La granizada del domingo causa graves daños en Abanilla y deja caminos rurales intransitables
El municipio de Abanilla fue uno de los más castigados por el episodio de lluvias intensas y granizo registrado el domingo 28 de diciembre, cuando una fuerte tromba descargó 66 litros por metro cuadrado en apenas media hora, provocando importantes daños materiales en calles, viviendas y caminos rurales.
Así lo ha explicado el alcalde, José Antonio Blasco, quien ha señalado que, aunque la noche posterior fue tranquila y sin precipitaciones relevantes, el Ayuntamiento se encuentra desde primera hora evaluando los desperfectos ocasionados por un episodio “muy intenso y concentrado en muy poco tiempo”.
Sumideros colapsados y calles convertidas en ríos
La granizada, acompañada de una fuerte tromba de agua, provocó el bloqueo total de sumideros e imbornales debido al hielo, lo que hizo que el agua discurriera de forma natural por las calles del casco urbano, especialmente en zonas como Barinas.
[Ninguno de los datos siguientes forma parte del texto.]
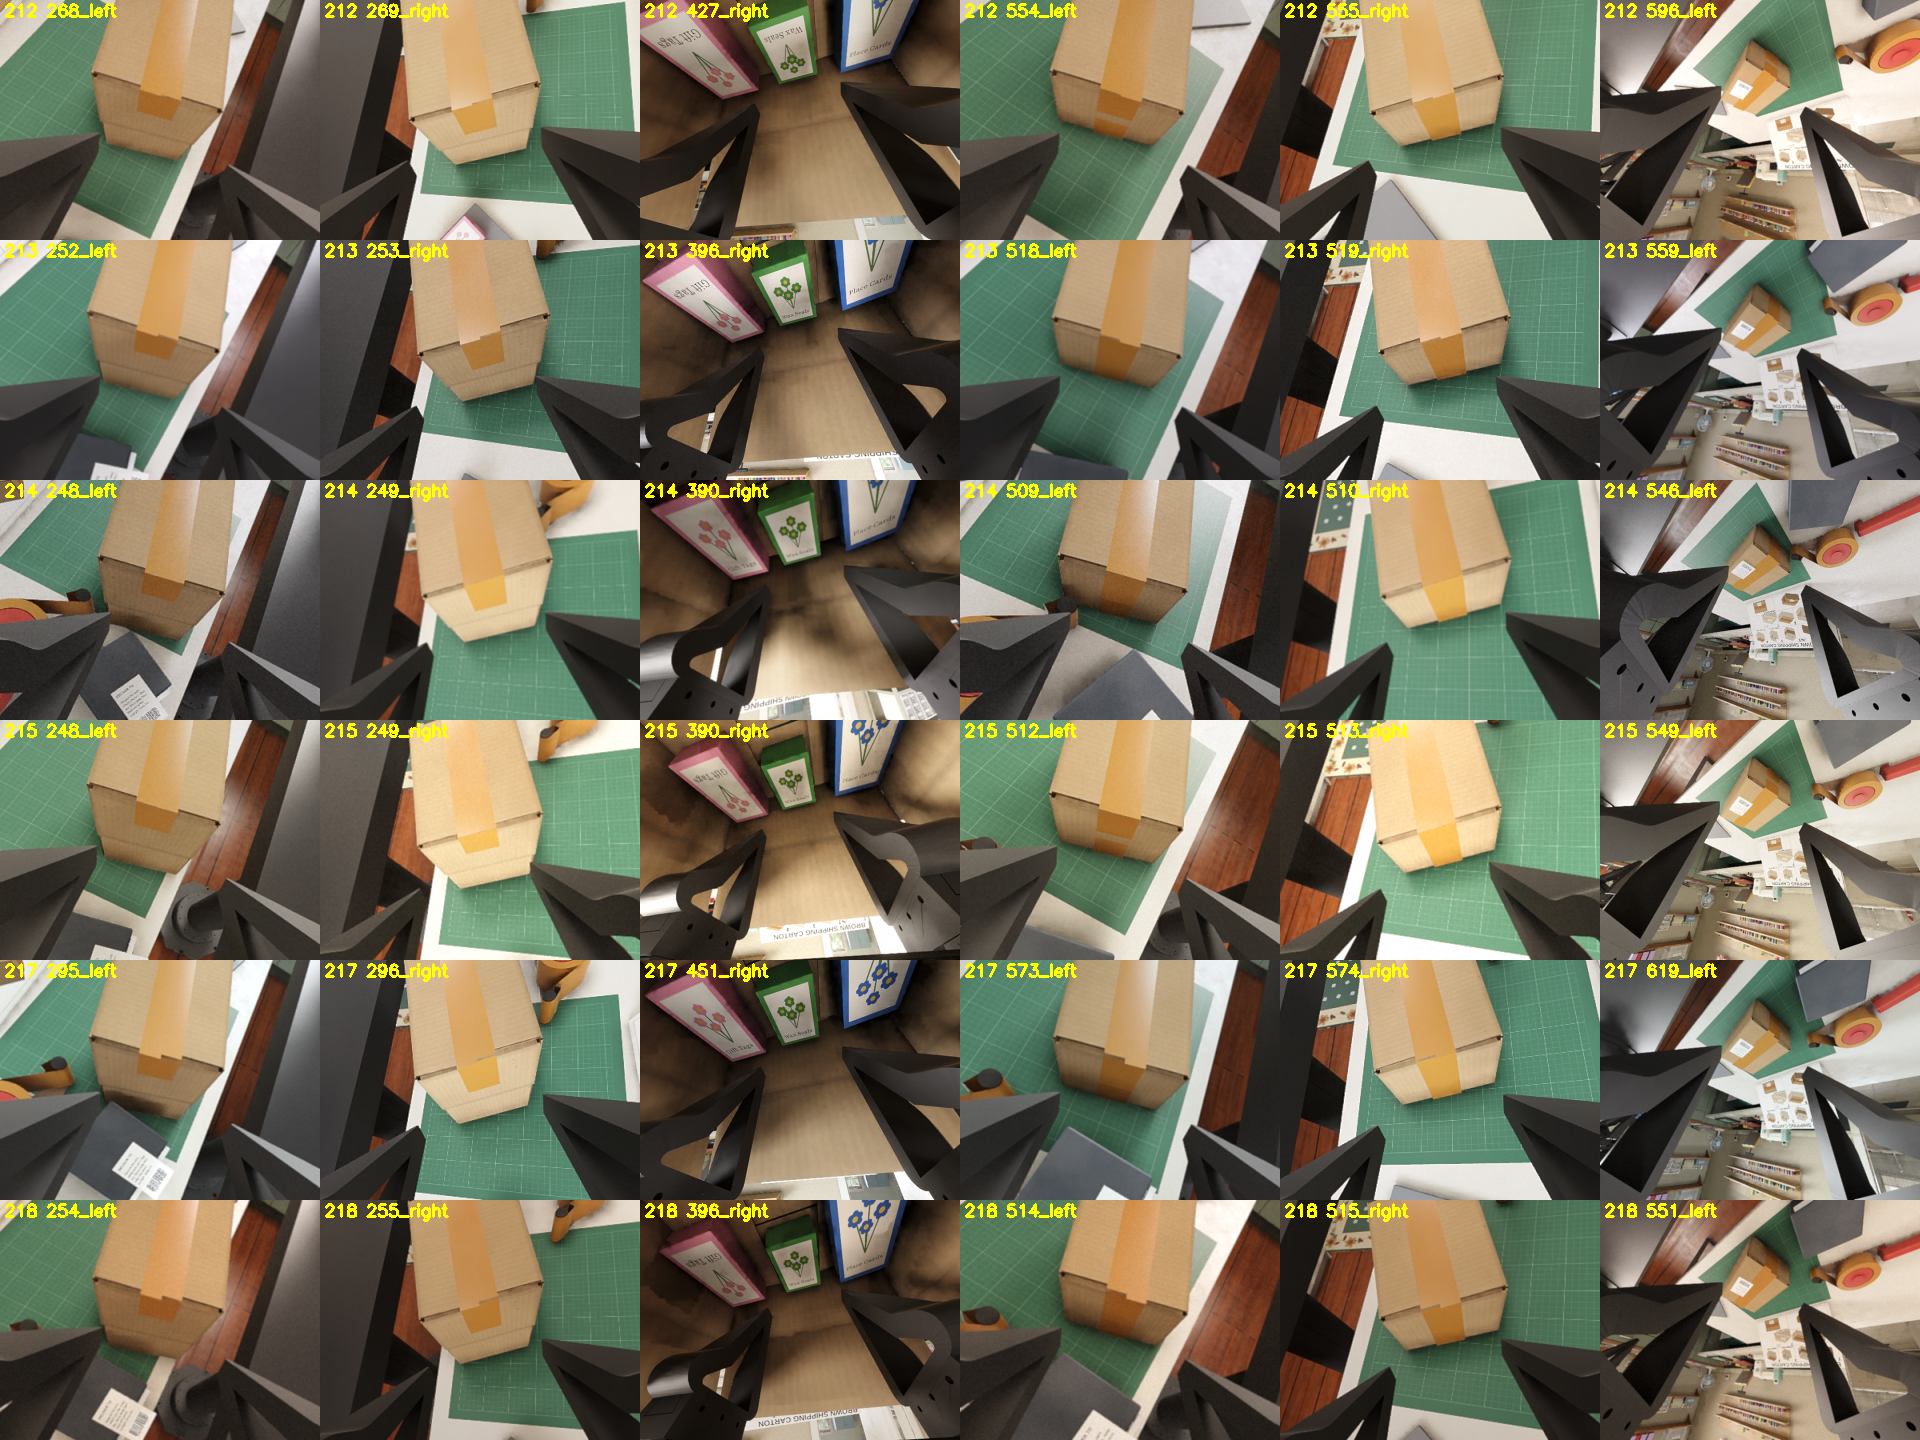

El alcalde explicó que la orografía en ladera del municipio permitió que el agua desapareciera con rapidez del casco urbano, aunque toda esa escorrentía fue a parar a la río Chícamo y posteriormente al canal de Abanilla, un punto que, según denunció, lleva años dando problemas de desbordamientos.
Reclamaciones a la Confederación Hidrográfica
Blasco anunció que, junto a la alcaldesa de Fortuna, volverá a solicitar una reunión urgente con la Confederación Hidrográfica del Segura para exigir la limpieza integral del canal de Abanilla, actualmente colmado de cañas, lo que impide que el agua fluya correctamente hacia el pantano de Santomera.
“El pantano puede recibir agua, no está saturado, pero el canal no funciona como debería. Si ese canal hubiese estado limpio, se habrían evitado muchísimos daños, tanto en viviendas particulares como en infraestructuras municipales”, lamentó el regidor.
Casas bajas afectadas y achiques de agua
Durante el episodio, se produjeron inundaciones en casas bajas, principalmente por el retorno del agua a través de los desagües. Aunque no fue necesario evacuar a ningún vecino, los servicios municipales tuvieron que ayudar a sacar agua del interior de varias viviendas.
“El agua aquí corre con mucha fuerza, pero los vecinos ya conocen cómo actúa y saben cómo reaccionar”, explicó el alcalde, quien destacó el comportamiento responsable de la población, que permaneció en sus casas durante el momento más crítico del temporal.
Caminos rurales devastados
Uno de los principales problemas tras la tormenta es el estado de los caminos rurales, que han quedado prácticamente destruidos. “Ahora mismo creo que no me queda ni un camino en buen estado”, reconoció Blasco, quien advirtió de que algunos tramos incluso han sufrido levantamiento del asfalto debido a la fuerza del agua.
El Ayuntamiento está realizando una valoración exhaustiva de los daños para solicitar ayudas tanto a la Comunidad Autónoma como al Ministerio, ya que se trata de muchísimos kilómetros de caminos intransitables.
Llamamiento a la precaución
El alcalde pidió a los vecinos evitar los caminos rurales mientras continúan las labores de revisión y reparación, recordando que algunos pasos por ramblas permanecen cortados y señalizados, como el acceso hacia el balneario de Fortuna.
“Estamos acostumbrados a convivir con las ramblas, pero siguen siendo muy peligrosas”, señaló Blasco, quien recordó que, pese a la violencia del episodio, no se han registrado daños personales, un hecho que atribuyó tanto a la rápida actuación municipal como a la prudencia de la población.